Given: Let P(x, y) be the point of contact of tangent with curvey=f(x) which intercepts on \mathrm{x} \text {-axis }=2 x

To find: We have to show that the equation of curve which pass through \left ( 1,2 \right )

Hint: Use equation of tangent at point P\left ( x,y \right ) is  Y-y=\frac{d y}{d x}(X-x)

Solution: Equation of tangent at P\left ( x,y \right ) is  Y-y=\frac{d y}{d x}(X-x)

Put Y=0

        \begin{aligned} &=>-y=\frac{d y}{d x}(X-x) \\\\ &=>X-x=-y \frac{d x}{d y} \\\\ &=>X=x-y \frac{d x}{d y} \end{aligned}

Co-ordinate of  B\left(x-y \frac{d x}{d y}, 0\right)

Given( intercept on x-axis) = 2x

        \begin{aligned} &=>x-y \frac{d x}{d y}=2 x \\\\ &=>-y \frac{d x}{d y}=2 x-x \\\\ &=>-y \frac{d x}{d y}=x \end{aligned}

        =>-\frac{d x}{x}=\frac{d y}{y}        [separating variables]

On integrating on both sides, we get

        \begin{aligned} &=>-\int \frac{d x}{x}=\int \frac{d y}{y} \\\\ &=>-\log x=\log y+C \ldots(i) \end{aligned}

It is passing through \left ( 1,2 \right )
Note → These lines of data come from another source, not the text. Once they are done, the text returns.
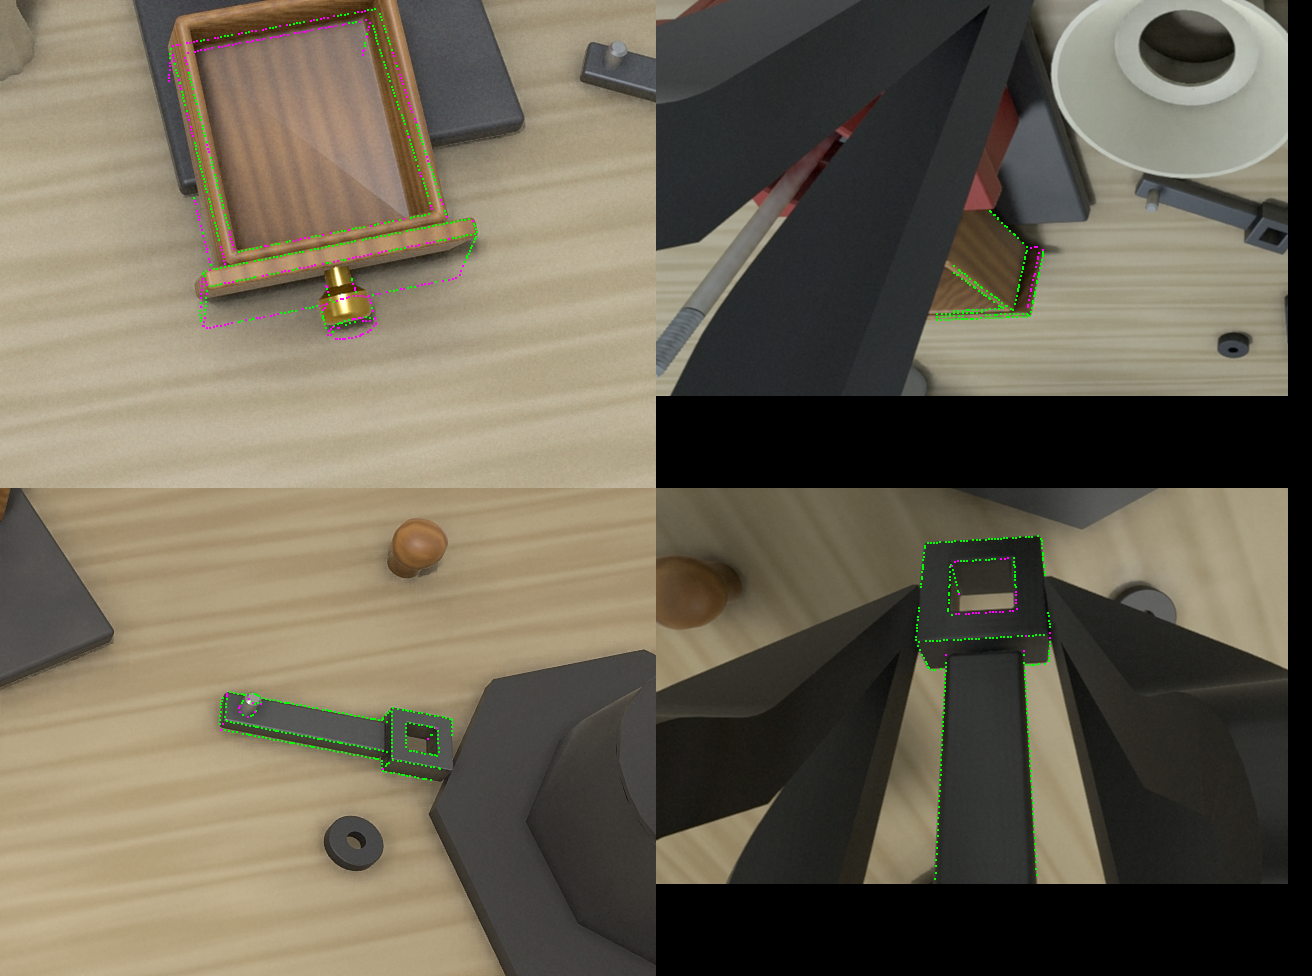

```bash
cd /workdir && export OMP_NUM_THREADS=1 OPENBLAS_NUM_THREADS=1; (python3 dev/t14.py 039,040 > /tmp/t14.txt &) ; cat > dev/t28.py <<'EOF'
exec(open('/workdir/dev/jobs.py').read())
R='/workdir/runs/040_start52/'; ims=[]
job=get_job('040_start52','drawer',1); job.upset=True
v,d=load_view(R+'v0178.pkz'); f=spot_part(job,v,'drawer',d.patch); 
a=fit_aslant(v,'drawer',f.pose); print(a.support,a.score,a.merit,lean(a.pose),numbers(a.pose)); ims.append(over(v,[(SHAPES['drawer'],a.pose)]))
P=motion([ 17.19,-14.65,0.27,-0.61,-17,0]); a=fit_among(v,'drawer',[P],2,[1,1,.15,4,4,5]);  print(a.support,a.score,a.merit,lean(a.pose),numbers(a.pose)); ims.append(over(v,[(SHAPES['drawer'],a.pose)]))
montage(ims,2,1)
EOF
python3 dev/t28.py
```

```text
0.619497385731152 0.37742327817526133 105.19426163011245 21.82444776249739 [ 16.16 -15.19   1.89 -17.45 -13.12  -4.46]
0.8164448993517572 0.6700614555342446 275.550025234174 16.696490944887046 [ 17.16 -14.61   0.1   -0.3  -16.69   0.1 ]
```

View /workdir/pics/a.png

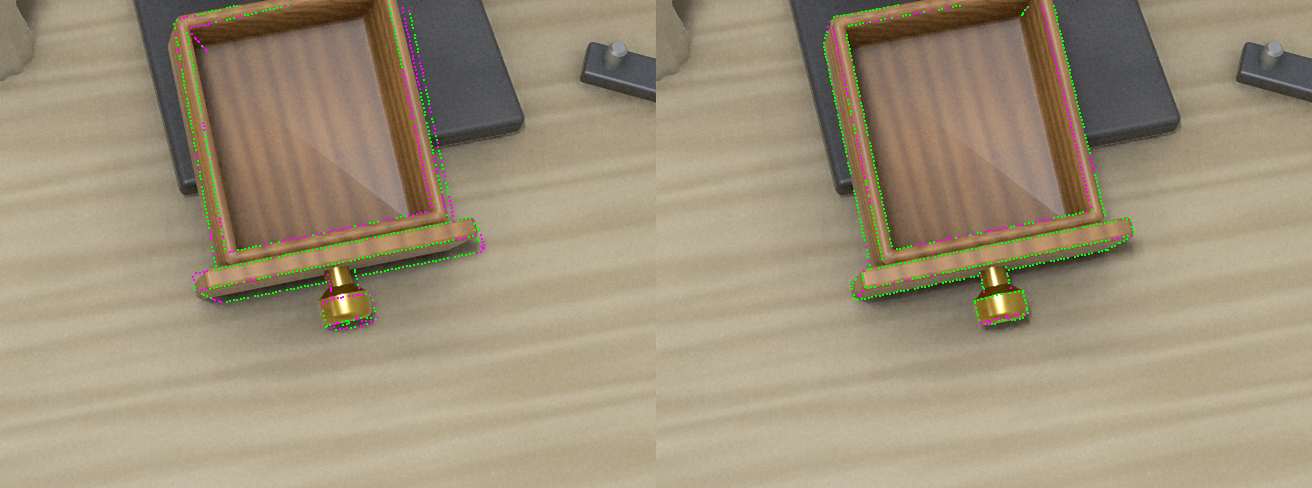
        \begin{aligned} &=>-\log 1=\log 2+C \\\\ &=>C=-\log 2 \end{aligned}

Put C=-\log 2 in equation (i) we get

        \begin{aligned} &=>-\log x=\log y-\log 2 \\\\ &=>\log x^{-1}=\log \left(\frac{y}{2}\right) \quad\quad\quad\left[-\log x=\log x^{-1}\right] \end{aligned}

        \begin{aligned} &=>\log \left(\frac{1}{x}\right)=\log \left(\frac{y}{2}\right) \\\\ &=>\frac{1}{x}=\frac{y}{2} \end{aligned}

Hence, xy=2 is required for equation of the curve.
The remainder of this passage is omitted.